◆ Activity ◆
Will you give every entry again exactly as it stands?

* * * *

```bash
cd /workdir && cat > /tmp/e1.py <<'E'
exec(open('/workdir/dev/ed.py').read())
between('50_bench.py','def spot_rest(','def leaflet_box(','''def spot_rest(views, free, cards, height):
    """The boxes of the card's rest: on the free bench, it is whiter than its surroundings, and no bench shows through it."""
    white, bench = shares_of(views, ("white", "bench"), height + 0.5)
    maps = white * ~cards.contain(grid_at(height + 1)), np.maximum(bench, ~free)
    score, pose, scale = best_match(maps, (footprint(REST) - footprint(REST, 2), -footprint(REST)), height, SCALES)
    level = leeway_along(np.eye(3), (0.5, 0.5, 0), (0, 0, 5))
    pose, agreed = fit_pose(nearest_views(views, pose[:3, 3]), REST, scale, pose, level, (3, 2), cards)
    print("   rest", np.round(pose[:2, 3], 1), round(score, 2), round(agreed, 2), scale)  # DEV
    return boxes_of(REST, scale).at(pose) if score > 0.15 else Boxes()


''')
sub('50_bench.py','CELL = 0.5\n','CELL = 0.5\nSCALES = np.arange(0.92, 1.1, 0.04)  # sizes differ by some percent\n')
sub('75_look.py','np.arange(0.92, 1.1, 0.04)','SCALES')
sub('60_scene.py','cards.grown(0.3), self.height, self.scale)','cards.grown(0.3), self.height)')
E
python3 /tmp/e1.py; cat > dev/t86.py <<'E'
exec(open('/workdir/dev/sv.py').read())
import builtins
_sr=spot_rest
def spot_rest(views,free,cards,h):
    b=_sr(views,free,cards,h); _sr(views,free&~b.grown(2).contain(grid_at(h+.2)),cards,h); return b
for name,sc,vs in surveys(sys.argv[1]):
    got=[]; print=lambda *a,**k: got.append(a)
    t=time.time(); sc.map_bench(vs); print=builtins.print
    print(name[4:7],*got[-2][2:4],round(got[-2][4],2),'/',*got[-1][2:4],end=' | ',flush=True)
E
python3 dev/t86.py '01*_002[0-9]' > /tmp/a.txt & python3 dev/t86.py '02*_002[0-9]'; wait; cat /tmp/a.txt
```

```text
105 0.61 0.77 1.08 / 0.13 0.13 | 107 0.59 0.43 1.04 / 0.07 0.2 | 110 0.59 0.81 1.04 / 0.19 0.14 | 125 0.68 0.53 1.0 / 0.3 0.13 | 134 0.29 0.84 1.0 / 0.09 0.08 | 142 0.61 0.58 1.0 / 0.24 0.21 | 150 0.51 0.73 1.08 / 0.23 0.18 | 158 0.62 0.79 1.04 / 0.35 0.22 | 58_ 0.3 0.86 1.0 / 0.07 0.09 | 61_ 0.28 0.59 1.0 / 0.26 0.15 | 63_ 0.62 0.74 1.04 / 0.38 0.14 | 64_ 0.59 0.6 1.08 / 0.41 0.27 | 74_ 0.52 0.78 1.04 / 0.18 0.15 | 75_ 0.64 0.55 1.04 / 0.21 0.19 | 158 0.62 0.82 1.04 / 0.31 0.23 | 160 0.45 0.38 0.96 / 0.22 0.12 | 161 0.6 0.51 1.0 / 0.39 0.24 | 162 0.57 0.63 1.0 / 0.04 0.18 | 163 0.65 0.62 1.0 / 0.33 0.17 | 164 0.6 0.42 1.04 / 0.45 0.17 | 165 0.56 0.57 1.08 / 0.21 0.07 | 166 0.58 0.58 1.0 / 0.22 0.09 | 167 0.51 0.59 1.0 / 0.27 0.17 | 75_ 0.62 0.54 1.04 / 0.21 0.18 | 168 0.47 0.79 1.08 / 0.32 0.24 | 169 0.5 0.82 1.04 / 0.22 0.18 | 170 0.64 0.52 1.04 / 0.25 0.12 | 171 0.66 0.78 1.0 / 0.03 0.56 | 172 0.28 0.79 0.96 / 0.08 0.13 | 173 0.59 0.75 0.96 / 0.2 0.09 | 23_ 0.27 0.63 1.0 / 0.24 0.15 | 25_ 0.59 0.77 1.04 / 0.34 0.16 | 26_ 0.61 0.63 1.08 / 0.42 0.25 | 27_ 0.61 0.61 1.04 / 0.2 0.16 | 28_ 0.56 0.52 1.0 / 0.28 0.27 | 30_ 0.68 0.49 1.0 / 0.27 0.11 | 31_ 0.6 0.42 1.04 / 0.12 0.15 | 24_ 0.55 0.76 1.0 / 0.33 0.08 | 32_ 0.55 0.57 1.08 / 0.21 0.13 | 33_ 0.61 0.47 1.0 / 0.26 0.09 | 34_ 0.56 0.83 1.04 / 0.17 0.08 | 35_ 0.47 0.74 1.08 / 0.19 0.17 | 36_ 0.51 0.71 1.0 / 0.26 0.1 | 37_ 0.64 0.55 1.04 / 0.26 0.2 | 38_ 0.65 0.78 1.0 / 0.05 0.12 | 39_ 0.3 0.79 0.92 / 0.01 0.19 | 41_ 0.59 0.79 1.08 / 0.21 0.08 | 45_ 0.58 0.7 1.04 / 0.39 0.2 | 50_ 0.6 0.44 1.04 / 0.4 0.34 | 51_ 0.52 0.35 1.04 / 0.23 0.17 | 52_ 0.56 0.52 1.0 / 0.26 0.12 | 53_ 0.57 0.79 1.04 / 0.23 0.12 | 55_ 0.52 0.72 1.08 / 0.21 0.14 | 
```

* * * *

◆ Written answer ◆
```bash
cd /workdir && cat > /tmp/e1.py <<'E'
exec(open('/workdir/dev/ed.py').read())
between('50_bench.py','def spot_rest(','def leaflet_box(','''def spot_rest(views, free, cards, height):
    """The boxes of the card's rest: on the free bench, it is whiter than its surroundings, and no bench shows through it."""
    white, bench = shares_of(views, ("white", "bench"), height + 0.5)
    maps = white * ~cards.contain(grid_at(height + 1)), np.maximum(bench, ~free)
    score, pose, scale = best_match(maps, (footprint(REST) - footprint(REST, 2), -footprint(REST)), height, SCALES)
    level = leeway_along(np.eye(3), (0.5, 0.5, 0), (0, 0, 5))
    pose, agreed = fit_pose(nearest_views(views, pose[:3, 3]), REST, scale, pose, level, (3, 2), cards)
    print("   rest", np.round(pose[:2, 3], 1), round(score, 2), round(agreed, 2), scale)  # DEV
    return boxes_of(REST, scale).at(pose) if score > 0.15 else Boxes()


''')
sub('50_bench.py','CELL = 0.5\n','CELL = 0.5\nSCALES = np.arange(0.92, 1.1, 0.04)  # sizes differ by some percent\n')
sub('75_look.py','np.arange(0.92, 1.1, 0.04)','SCALES')
sub('60_scene.py','cards.grown(0.3), self.height, self.scale)','cards.grown(0.3), self.height)')
E
python3 /tmp/e1.py; cat > dev/t86.py <<'E'
exec(open('/workdir/dev/sv.py').read())
import builtins
_sr=spot_rest
def spot_rest(views,free,cards,h):
    b=_sr(views,free,cards,h); _sr(views,free&~b.grown(2).contain(grid_at(h+.2)),cards,h); return b
for name,sc,vs in surveys(sys.argv[1]):
    got=[]; print=lambda *a,**k: got.append(a)
    t=time.time(); sc.map_bench(vs); print=builtins.print
    print(name[4:7],*got[-2][2:4],round(got[-2][4],2),'/',*got[-1][2:4],end=' | ',flush=True)
E
python3 dev/t86.py '01*_002[0-9]' > /tmp/a.txt & python3 dev/t86.py '02*_002[0-9]'; wait; cat /tmp/a.txt
```

```text
105 0.61 0.77 1.08 / 0.13 0.13 | 107 0.59 0.43 1.04 / 0.07 0.2 | 110 0.59 0.81 1.04 / 0.19 0.14 | 125 0.68 0.53 1.0 / 0.3 0.13 | 134 0.29 0.84 1.0 / 0.09 0.08 | 142 0.61 0.58 1.0 / 0.24 0.21 | 150 0.51 0.73 1.08 / 0.23 0.18 | 158 0.62 0.79 1.04 / 0.35 0.22 | 58_ 0.3 0.86 1.0 / 0.07 0.09 | 61_ 0.28 0.59 1.0 / 0.26 0.15 | 63_ 0.62 0.74 1.04 / 0.38 0.14 | 64_ 0.59 0.6 1.08 / 0.41 0.27 | 74_ 0.52 0.78 1.04 / 0.18 0.15 | 75_ 0.64 0.55 1.04 / 0.21 0.19 | 158 0.62 0.82 1.04 / 0.31 0.23 | 160 0.45 0.38 0.96 / 0.22 0.12 | 161 0.6 0.51 1.0 / 0.39 0.24 | 162 0.57 0.63 1.0 / 0.04 0.18 | 163 0.65 0.62 1.0 / 0.33 0.17 | 164 0.6 0.42 1.04 / 0.45 0.17 | 165 0.56 0.57 1.08 / 0.21 0.07 | 166 0.58 0.58 1.0 / 0.22 0.09 | 167 0.51 0.59 1.0 / 0.27 0.17 | 75_ 0.62 0.54 1.04 / 0.21 0.18 | 168 0.47 0.79 1.08 / 0.32 0.24 | 169 0.5 0.82 1.04 / 0.22 0.18 | 170 0.64 0.52 1.04 / 0.25 0.12 | 171 0.66 0.78 1.0 / 0.03 0.56 | 172 0.28 0.79 0.96 / 0.08 0.13 | 173 0.59 0.75 0.96 / 0.2 0.09 | 23_ 0.27 0.63 1.0 / 0.24 0.15 | 25_ 0.59 0.77 1.04 / 0.34 0.16 | 26_ 0.61 0.63 1.08 / 0.42 0.25 | 27_ 0.61 0.61 1.04 / 0.2 0.16 | 28_ 0.56 0.52 1.0 / 0.28 0.27 | 30_ 0.68 0.49 1.0 / 0.27 0.11 | 31_ 0.6 0.42 1.04 / 0.12 0.15 | 24_ 0.55 0.76 1.0 / 0.33 0.08 | 32_ 0.55 0.57 1.08 / 0.21 0.13 | 33_ 0.61 0.47 1.0 / 0.26 0.09 | 34_ 0.56 0.83 1.04 / 0.17 0.08 | 35_ 0.47 0.74 1.08 / 0.19 0.17 | 36_ 0.51 0.71 1.0 / 0.26 0.1 | 37_ 0.64 0.55 1.04 / 0.26 0.2 | 38_ 0.65 0.78 1.0 / 0.05 0.12 | 39_ 0.3 0.79 0.92 / 0.01 0.19 | 41_ 0.59 0.79 1.08 / 0.21 0.08 | 45_ 0.58 0.7 1.04 / 0.39 0.2 | 50_ 0.6 0.44 1.04 / 0.4 0.34 | 51_ 0.52 0.35 1.04 / 0.23 0.17 | 52_ 0.56 0.52 1.0 / 0.26 0.12 | 53_ 0.57 0.79 1.04 / 0.23 0.12 | 55_ 0.52 0.72 1.08 / 0.21 0.14 | 
```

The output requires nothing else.